The clouds have just cracked open with a vengeance suddenly, and I sit here on my bed, amidst this slice of the stickiest stuff, the stuff that used to define me as me and now seems to be a historical catalogue of what actually means something to me, and smell the hot roofs and soil getting soaked through suddenly. The cottonwood fluff is drifting through the rain lazily, the fat rain drops are washing the roofs of the cabins and the leaves of the huge trees. The sun is shining behind this enormous cloud, the sky is blue over pyramid peak, and I'm sitting amongst things that used to, and maybe still do matter.
I suppose that some of the nostalgic sadness is that I have moved in. This cabin is a place we intend to stay, there have been shelves built and long term organizational ideas, we have invested ourselves in nesting here.

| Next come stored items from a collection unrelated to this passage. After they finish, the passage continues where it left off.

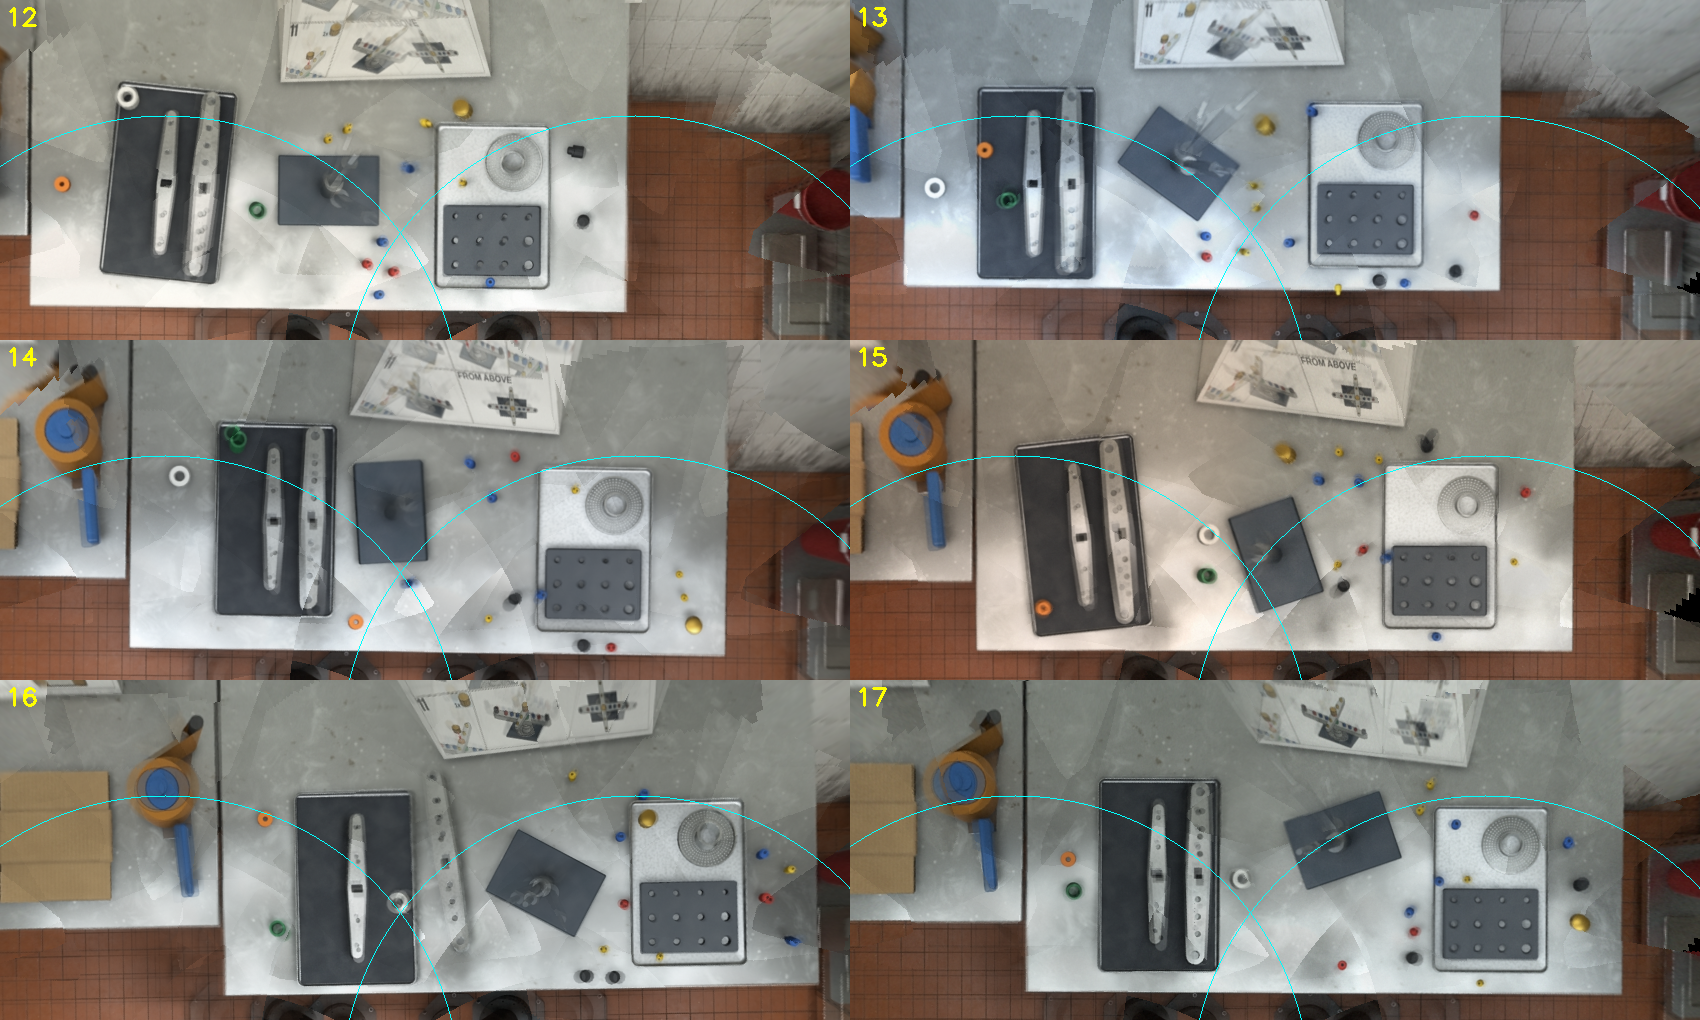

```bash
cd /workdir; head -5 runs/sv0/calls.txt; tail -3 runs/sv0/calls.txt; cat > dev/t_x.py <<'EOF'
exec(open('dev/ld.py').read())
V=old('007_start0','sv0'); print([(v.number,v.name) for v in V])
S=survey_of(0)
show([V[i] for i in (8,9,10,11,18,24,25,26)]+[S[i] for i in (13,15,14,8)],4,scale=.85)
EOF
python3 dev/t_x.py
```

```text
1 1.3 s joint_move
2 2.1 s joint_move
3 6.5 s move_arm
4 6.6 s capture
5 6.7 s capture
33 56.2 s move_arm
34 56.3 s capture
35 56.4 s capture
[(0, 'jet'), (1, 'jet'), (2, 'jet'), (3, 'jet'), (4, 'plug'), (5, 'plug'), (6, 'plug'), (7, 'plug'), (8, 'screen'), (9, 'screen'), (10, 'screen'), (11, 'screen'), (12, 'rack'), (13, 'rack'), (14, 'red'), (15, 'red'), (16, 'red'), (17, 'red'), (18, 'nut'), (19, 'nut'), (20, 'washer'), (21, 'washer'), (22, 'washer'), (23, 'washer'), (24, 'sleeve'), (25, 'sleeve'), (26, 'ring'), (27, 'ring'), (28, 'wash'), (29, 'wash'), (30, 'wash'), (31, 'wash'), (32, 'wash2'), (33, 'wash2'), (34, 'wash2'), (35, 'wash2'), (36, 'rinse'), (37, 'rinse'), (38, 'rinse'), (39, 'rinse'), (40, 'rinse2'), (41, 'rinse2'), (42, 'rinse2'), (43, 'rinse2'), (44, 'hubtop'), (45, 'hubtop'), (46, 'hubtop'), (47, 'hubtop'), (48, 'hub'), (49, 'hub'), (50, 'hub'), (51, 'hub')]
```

I'm not in transition anymore, I'm rooting, building a home base from which to spring with my kids on whatever adventure comes next. And I'm grateful for this place, this paradise, safe and wild for them and for me.
And I live here now, and the family is myself, and my mother and my two kids. My time with Tom has come and gone, the dream of last summer with Mike and his kids turned out to be just that... a dream. The other great love in my life is destined to be just that, a great love, separate and strong. But separate. We walk together, and I hold his heart in mine, but the journey he has to take is arduous and solitary.
So while editing my things and unattaching from them, being willing to discard usually marks some stage in my life where I am becoming myself, undefined by others, I think this unpacking did the same thing, but in a different way. Becoming myself, in space that is only mine, without wishing for it to belong to some other as well, without defining myself through my things so that whoever was sharing my space would not mistake me. I am again learning to be alone, to belong to me, to trust that I am right where I need to be to learn the lesson I need to learn.